Renault Italy wanted to sell 100 limited edition Captur Tokyo edition SUVs. For some reason, they wanted to sell these 100 to ‘younger’ audiences (they perhaps have the data on why they were bent on selling it to this audience; it looks perfectly tempting to any kind of audience that could afford it).
So, their agency Publicis came up with the idea of selling them entirely online, through Instagram Stories, Facebook Messenger and Renault’s e-commerce platform.
So, ‘young people’ consume the . And chat with one of the characters (the mysterious guy in the video) via Facebook, and if they are already convinced with the vehicle, they place an order online.
Consider how we have evolved.
A car purchase used to be a family decision, at one point, Then, with increasing purchasing power, it became an individual decision.
The first port of call used to be a visit to the showroom, thanks to mainstream advertising, on radio, print and TV. The internet joined much later, but the mode of purchase still remains the dealer.
(More on this, from a recent post: )
Renault’s attempt upends the showroom part and turns to Instagram Stories for advertising. And instead of speaking to the dealer, or browsing the brochure or website, it adds Facebook Messenger as the tool of interaction.
While the simple adage of, ‘fish where the fish are’ is applicable for the reason behind Instagram Stories and Facebook Messenger, I couldn’t help marvel and be annoyed (at the same time), the way the communication industry contorts itself to suit different mediums from time to time.
First, they had a script on what the car was good for.
That script was turned into an audio narrative, for radio advertising.
The same script became copy and photographs, for print advertising.
The script became a video narrative, for TV advertising.
The same script became a press release for a PR outreach.
For the internet, the script was broken down into banners, native advertising articles etc. in the digital media.
The same combination of copy, photograph and video was extended to social media platforms, within the limitations of size and duration.
But when it comes to Instagram Stories, things take quite a dramatic turn.
What would have otherwise been a 5-minute video (and video continues to be the most dominant format on the digital media, by the way), is spliced into 43 video snippets of 5-7 seconds each, to fit the Instagram Stories template.
Why?
So that the ‘young people’ are able to interact with the story! And why do young people use this Stories format?

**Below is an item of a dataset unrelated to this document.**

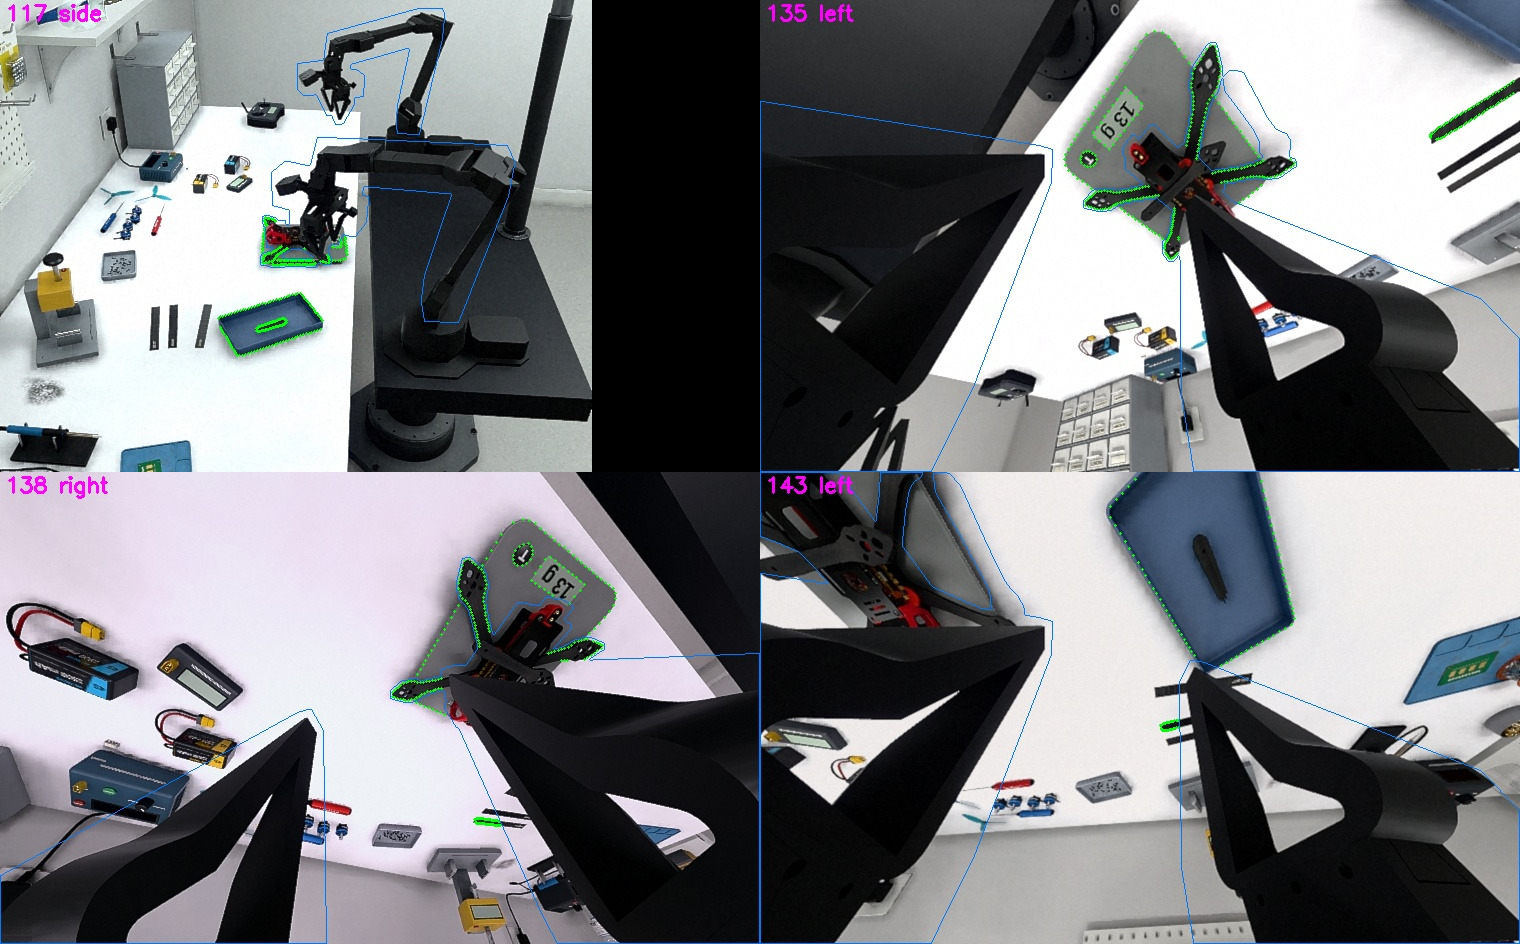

Because Instagram decided (Snapchat did first, but that’s a different story) that the youngsters have the attention span of a goldfish (supposedly 9 seconds, even though concluded that human attention span is down to 8 seconds, worse than a goldfish.) and to feed that ridiculously short attention span, came up with the Stories format that demands active engagement to keep it going.
In a normal video, this would be akin to the video pausing every 7 seconds and you are expected to press play button after each pause. If that sounds ridiculous, I have no clue why Instagram Stories doesn’t sound ridiculous at all.
Seen from the perspective of an individual’s Story on Instagram (or Facebook), it seems reasonably less silly – someone has to say something and they have only a few seconds to say so. And worse, it would vanish in 24 hours, thereby significantly contributing to FOMO too. But brands severely contorting themselves to fit such formats is considerably more dark humor, as in this case of Renault Italy.
If social media and technology join hands to consciously build things that feed on the already pathetic attention span of humans (young humans?), I wonder where we will head next!
I strongly hope we reverse the trend and build formats and platforms that accentuate the attention span of the human species, because the current direction seems severely detrimental.
Let’s not even start talking about TikTok, while we are at it.
PS: Another dimension of this phenomenon – vertical pitch decks that are created specifically for iPhone!


Consider why ‘decks’ were created in the first place. They perhaps started with those slide projectors (where the material to be presented was in the form of slides). When overhead projectors became common enough, we had Microsoft Powerpoint democratizing the use of slides and decks. It was meant as a one-to-many communication, typically.
Vertical pitch decks, formatted for iPhone screen size, goes back to one-to-one communication: an entrepreneur, sending that deck to a potential investor and talking to her/him one-to-one and pitching! This is actually very smart!